Foto Triperomaníacos/Agata Natale
¿Qué pasó antes? Gimnasia no jugó bien, aunque buscó. Le dieron un penal que no fue tras 22 fechas y Álvaro Fernández eligió mal o Gabbarini bien. En la contra, gol de Lenis. Y en el final del primer tiempo, jugadón del Negro que recuperó de 4, condujo de 10 y definió de 9. 0-2. Oreja no podía. Brum impreciso. El equipo, nervioso. Y tres contras, tres goles en los últimos dos partidos. Para este equipo, increíble. Sostienen los jugadores que no tuvieron sensación de "partido perdido". Habrá que creerles, porque el segundo tiempo es el compendio de lo que todo hincha quiere de su equipo. "Huevo y corazón", "dejar todo", "transpirar la camiseta" + pasar por arriba a un rival que nunca terminó de entender de donde venían las manos que lo pusieron contra las cuerdas primero y lo mandaron a la lona poco después. Siempre, vinculada al Gimnasia de Troglio, aparece la figura del boxeador: ese que siempre tiene resto, que saca una mano fantasma, que como Rocky Balboa no escucha la campana y advierte "Un round más". Con ganas y con fútbol. Con Bonifacio (el partido de sus sueños) y Mendoza pasando, con Rojas e Ignacio Fernández (cerebral, preciso, distinto) llevando la pelota, con Medina (100% potrero) y Meza por afuera más Contreras y Mazzola por adentro. Un equipo empujado al ataque por los cambios que respondieron como nunca. Y el mensaje del DT que fue "vamos, a buscarlo". Lo buscó y lo encontró. A veces sale mal. Hoy, salió redondo. Por eso los elogios a wing por 5, 9 por volante retrasado y volante de ataque por lateral. Troglio cambió y ganó gracias a tres plenos. Dos de ellos, con gol incluído.
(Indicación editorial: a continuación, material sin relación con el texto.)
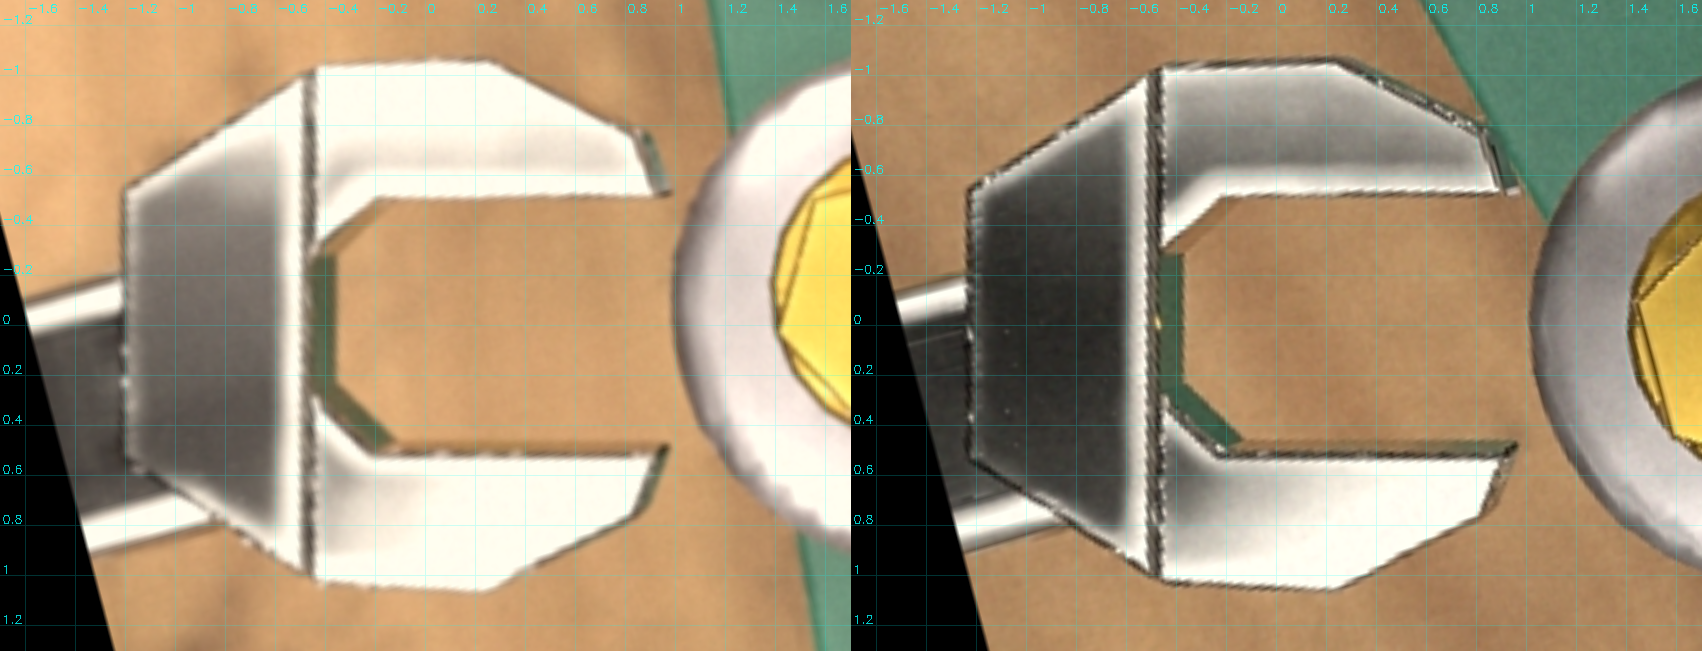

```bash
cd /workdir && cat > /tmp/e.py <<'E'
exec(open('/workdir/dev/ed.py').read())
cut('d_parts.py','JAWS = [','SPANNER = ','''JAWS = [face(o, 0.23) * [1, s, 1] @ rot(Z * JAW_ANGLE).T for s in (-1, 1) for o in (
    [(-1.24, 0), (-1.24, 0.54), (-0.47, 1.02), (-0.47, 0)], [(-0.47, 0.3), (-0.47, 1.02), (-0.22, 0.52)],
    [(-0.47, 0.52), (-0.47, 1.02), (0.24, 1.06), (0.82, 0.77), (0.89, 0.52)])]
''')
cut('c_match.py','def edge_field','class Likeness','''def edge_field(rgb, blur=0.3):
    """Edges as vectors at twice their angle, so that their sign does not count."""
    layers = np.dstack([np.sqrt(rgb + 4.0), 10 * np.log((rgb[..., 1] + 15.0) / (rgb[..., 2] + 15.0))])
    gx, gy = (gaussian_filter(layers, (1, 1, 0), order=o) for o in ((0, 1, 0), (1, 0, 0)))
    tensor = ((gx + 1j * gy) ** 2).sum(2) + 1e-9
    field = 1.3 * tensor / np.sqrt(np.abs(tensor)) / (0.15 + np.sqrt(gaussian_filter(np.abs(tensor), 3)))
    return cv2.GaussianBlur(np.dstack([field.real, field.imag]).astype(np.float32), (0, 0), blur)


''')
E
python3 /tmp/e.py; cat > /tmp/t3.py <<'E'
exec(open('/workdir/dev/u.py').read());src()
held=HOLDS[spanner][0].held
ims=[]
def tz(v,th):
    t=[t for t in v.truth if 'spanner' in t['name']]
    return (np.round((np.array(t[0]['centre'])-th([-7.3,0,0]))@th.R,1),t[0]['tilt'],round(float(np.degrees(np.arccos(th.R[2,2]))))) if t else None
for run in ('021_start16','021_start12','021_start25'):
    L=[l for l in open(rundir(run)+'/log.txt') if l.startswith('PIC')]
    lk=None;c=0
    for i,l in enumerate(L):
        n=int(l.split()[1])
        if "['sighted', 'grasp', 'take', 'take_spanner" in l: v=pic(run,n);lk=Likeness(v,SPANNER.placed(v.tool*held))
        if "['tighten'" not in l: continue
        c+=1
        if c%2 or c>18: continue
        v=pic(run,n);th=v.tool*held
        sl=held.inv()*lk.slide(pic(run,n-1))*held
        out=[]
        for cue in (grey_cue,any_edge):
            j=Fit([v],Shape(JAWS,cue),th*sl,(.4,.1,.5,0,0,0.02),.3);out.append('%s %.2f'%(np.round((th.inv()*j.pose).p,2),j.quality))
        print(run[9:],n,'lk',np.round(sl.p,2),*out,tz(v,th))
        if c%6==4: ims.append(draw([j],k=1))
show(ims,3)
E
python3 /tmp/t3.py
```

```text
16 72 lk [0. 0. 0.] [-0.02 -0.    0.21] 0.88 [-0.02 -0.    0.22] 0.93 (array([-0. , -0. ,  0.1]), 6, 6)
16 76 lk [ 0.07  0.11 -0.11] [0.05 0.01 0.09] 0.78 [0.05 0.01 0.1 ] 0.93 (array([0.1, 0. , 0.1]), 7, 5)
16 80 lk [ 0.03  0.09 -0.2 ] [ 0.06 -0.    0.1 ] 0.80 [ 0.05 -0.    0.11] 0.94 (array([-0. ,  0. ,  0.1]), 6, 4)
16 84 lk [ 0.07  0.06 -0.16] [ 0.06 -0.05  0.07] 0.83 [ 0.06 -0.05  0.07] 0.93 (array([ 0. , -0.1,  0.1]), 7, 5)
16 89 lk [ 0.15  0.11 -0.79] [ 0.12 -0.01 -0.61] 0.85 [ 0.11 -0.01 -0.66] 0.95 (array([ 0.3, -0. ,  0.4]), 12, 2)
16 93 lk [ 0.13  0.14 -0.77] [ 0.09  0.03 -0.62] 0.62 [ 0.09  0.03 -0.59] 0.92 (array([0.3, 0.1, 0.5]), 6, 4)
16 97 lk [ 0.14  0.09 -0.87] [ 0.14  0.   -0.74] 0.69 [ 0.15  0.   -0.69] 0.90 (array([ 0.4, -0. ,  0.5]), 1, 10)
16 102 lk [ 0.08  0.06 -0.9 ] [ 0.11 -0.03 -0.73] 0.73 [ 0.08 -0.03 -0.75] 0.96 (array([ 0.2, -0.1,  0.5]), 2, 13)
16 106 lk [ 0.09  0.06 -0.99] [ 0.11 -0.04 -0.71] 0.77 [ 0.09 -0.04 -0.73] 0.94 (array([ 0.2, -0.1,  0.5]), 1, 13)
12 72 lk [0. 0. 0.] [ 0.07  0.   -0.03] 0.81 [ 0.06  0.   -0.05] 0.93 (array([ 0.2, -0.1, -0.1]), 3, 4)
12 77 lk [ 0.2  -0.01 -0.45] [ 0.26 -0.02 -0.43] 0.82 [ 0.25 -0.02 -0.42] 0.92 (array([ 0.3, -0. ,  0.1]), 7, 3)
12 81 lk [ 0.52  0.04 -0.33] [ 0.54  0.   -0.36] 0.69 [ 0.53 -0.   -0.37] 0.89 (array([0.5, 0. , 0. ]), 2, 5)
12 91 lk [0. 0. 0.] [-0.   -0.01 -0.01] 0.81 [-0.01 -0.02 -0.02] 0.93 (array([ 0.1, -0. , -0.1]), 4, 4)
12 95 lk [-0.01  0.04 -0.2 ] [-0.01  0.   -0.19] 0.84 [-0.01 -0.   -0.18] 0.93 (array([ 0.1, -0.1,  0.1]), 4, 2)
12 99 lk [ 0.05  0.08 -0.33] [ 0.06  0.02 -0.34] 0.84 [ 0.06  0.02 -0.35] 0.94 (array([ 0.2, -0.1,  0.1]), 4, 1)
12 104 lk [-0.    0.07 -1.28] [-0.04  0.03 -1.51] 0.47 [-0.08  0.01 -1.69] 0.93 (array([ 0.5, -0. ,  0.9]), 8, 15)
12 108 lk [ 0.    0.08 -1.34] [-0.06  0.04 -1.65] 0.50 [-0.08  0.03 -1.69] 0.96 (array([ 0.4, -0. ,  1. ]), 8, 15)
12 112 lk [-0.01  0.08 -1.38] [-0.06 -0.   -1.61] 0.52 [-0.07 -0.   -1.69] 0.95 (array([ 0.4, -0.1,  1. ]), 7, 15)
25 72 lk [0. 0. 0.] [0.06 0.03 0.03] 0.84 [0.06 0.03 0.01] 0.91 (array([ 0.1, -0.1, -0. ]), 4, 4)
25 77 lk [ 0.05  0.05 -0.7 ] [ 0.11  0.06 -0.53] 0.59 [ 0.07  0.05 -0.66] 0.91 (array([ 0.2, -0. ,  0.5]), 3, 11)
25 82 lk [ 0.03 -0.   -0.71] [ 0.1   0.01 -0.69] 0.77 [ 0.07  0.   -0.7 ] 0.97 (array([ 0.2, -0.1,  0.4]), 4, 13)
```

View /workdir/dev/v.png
Hay recuerdos de partidos "dados vuelta" por el Lobo. En el Clausura 2006, el 3 a 2 a Newell's en el Parque. Unos meses antes, en el recordado Apertura 2005, el 3-2 a San Lorenzo en el Bosque. Esos 0-2 convertidos en 3-2 tuvieron a Troglio en el banco. Hay más: otro 3-2 a San Lorenzo en el Apertura '98, con Timoteo. Y el recordado 3-2 a Quilmes en un día de semana, el "sí, se puede" del ascenso del '84. Ninguno como este. Hoy el Bosque se cargó de una energía especial como en las grandes tardes.
Tal vez no alcance para grandes objetivos. Los de arriba son grandes y no aflojan. Quizá, el Lobo ni siquiera pueda meterse en la Liguilla Pre Libertadores. Sin embargo, casi todos recordarán esta tarde especial. Aquel partido que "no sabes lo que fue" porque "el partido estaba perdido y a Argentinos lo pasaron por arriba". Un partido que permanecerá en la memoria: la tarde de la remontada soñada.